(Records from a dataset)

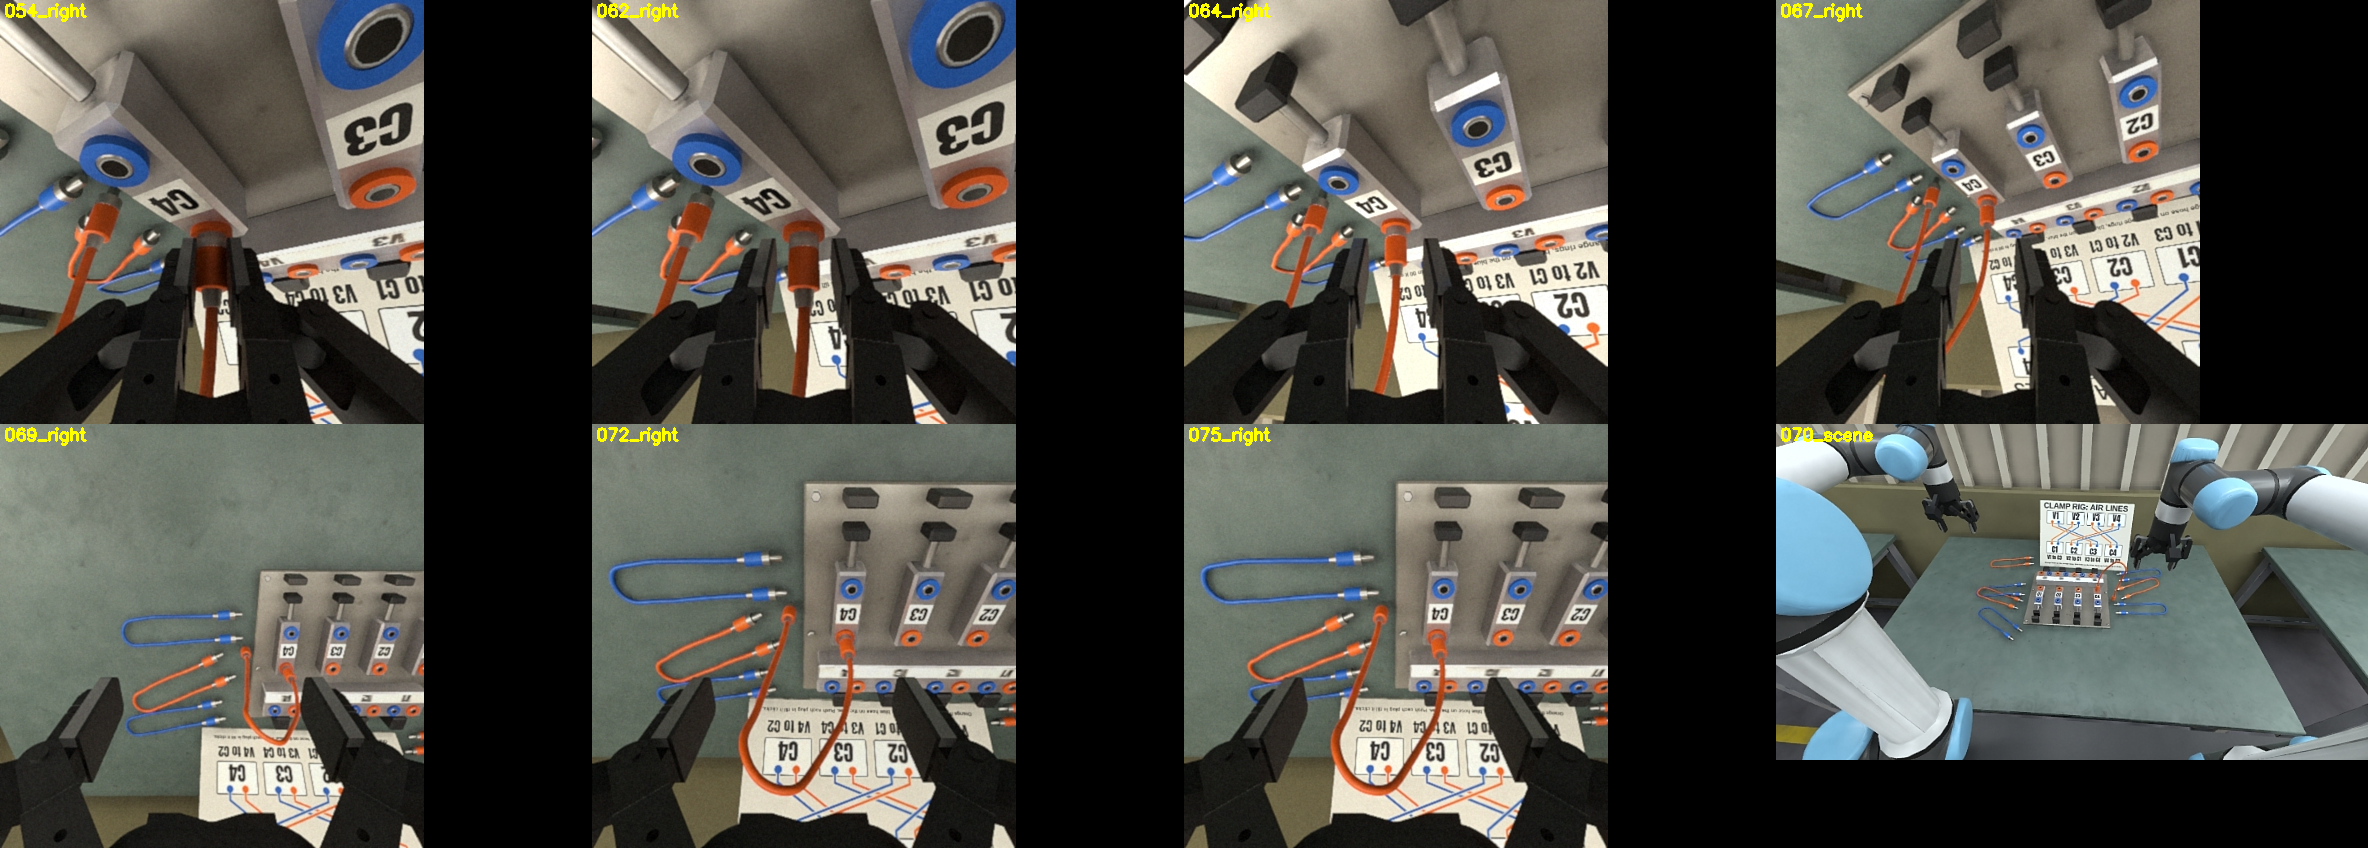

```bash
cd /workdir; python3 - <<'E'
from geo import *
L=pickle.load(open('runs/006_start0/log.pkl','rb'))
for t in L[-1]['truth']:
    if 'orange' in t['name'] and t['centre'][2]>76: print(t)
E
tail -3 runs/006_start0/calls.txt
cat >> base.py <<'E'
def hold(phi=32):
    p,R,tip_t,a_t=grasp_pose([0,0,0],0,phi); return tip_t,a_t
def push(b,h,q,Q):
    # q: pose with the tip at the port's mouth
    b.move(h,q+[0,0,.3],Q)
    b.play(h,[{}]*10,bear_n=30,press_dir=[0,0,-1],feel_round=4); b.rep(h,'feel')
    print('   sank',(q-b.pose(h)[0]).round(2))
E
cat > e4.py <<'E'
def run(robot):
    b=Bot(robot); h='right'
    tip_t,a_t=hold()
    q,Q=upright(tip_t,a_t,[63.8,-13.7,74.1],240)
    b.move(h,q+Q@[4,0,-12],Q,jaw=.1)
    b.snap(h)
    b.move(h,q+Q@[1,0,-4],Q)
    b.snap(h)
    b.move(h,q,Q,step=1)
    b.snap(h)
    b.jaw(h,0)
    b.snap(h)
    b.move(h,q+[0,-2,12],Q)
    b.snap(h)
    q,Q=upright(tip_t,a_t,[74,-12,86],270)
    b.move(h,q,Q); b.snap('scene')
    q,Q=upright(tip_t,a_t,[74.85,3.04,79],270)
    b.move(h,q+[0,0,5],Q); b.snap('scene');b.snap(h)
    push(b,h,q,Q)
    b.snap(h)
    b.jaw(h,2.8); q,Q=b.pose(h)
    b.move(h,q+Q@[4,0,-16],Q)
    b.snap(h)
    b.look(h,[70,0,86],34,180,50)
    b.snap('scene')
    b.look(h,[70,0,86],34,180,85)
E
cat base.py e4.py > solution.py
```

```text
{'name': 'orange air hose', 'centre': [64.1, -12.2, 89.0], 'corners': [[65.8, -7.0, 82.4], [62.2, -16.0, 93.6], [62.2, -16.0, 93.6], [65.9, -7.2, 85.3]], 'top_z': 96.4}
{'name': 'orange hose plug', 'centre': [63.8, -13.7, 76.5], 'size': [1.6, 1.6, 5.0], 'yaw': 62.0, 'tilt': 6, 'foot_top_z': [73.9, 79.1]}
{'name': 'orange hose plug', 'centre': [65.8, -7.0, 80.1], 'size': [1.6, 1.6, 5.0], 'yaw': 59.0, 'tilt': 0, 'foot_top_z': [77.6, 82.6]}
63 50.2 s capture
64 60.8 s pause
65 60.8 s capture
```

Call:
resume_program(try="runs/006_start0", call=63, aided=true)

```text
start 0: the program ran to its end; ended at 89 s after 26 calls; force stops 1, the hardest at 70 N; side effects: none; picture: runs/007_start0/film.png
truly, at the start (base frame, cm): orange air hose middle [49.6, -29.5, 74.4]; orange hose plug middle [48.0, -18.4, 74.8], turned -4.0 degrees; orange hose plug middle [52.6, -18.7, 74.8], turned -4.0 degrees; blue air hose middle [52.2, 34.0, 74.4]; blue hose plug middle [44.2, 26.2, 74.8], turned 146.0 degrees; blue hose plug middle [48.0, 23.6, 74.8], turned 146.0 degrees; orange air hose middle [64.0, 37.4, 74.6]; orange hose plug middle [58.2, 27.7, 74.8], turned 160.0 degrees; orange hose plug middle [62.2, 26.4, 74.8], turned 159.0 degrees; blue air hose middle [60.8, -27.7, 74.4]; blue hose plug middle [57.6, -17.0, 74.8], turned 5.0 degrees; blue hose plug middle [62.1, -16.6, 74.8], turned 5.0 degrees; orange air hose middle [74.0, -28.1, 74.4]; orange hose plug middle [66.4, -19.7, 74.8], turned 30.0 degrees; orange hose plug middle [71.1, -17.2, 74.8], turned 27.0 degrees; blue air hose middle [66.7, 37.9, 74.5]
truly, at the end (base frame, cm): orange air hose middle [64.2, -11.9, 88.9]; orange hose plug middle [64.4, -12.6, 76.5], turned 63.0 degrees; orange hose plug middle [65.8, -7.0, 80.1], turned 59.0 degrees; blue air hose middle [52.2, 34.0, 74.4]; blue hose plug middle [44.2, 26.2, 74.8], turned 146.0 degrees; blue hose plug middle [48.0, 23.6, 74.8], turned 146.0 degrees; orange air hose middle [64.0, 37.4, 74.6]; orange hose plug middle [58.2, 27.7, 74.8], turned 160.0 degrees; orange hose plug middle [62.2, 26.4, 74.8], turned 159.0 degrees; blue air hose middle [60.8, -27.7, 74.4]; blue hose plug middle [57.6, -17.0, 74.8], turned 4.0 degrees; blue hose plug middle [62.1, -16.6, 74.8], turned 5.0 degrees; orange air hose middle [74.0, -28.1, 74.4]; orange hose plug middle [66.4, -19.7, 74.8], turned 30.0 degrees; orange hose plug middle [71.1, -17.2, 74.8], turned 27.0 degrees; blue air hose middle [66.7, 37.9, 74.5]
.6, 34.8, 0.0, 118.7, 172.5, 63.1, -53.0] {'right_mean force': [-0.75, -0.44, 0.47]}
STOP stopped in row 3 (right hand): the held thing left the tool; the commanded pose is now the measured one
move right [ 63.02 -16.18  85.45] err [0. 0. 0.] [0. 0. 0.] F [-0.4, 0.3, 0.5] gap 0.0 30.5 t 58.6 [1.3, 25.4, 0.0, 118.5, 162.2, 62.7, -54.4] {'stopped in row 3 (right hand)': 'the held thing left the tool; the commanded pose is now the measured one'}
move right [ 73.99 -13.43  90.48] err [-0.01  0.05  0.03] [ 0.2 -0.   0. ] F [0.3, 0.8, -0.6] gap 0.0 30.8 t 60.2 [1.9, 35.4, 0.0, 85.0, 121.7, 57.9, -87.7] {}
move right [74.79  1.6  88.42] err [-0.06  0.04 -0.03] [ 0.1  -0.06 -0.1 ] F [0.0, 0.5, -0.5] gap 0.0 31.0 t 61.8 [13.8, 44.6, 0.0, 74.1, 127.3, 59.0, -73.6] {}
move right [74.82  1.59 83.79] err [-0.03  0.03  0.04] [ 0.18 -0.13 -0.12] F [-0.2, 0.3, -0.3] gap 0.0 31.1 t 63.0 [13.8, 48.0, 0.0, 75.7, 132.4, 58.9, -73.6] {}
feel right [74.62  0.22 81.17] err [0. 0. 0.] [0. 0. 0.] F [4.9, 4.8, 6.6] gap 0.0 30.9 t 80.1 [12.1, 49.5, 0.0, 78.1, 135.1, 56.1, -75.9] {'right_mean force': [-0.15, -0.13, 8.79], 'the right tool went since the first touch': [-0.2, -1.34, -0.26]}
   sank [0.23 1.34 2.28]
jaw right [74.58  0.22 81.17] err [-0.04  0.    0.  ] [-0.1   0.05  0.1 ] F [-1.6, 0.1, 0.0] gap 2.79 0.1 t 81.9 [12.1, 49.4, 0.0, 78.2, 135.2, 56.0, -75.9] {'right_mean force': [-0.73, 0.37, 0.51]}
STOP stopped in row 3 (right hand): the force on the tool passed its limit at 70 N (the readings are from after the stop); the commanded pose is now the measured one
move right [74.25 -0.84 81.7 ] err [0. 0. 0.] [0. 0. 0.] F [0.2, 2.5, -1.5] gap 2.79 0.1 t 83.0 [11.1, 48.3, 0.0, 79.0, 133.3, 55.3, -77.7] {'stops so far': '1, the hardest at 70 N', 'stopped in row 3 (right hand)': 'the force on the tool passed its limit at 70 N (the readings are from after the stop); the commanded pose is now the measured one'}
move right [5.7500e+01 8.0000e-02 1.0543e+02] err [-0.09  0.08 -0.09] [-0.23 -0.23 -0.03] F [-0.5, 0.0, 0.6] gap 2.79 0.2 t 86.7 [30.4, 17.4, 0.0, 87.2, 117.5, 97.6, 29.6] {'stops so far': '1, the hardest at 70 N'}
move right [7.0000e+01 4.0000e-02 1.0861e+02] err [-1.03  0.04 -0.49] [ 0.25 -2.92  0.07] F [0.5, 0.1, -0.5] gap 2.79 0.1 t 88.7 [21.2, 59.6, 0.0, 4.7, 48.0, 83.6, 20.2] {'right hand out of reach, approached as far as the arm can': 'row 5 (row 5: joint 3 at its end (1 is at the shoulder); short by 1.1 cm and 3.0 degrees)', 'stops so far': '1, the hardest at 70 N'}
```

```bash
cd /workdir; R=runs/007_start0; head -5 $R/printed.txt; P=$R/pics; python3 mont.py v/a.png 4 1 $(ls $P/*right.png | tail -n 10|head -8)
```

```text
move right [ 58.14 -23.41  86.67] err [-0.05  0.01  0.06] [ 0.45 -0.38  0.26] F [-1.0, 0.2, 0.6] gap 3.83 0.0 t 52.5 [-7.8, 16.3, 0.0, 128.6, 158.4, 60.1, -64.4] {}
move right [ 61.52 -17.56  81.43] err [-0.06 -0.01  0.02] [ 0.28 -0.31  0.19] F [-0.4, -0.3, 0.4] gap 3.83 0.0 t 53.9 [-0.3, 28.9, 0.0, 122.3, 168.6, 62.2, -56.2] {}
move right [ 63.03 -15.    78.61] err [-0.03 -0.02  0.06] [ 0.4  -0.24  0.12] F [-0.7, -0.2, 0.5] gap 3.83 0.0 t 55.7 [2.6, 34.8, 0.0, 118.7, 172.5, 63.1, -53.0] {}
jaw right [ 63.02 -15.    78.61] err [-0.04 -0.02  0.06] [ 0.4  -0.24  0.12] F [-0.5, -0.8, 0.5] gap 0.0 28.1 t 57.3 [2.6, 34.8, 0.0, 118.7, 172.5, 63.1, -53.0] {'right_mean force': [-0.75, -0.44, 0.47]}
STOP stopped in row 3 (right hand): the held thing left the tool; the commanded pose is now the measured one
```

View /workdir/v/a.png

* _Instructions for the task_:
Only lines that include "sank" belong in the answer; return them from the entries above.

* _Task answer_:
    print('   sank',(q-b.pose(h)[0]).round(2))
   sank [0.23 1.34 2.28]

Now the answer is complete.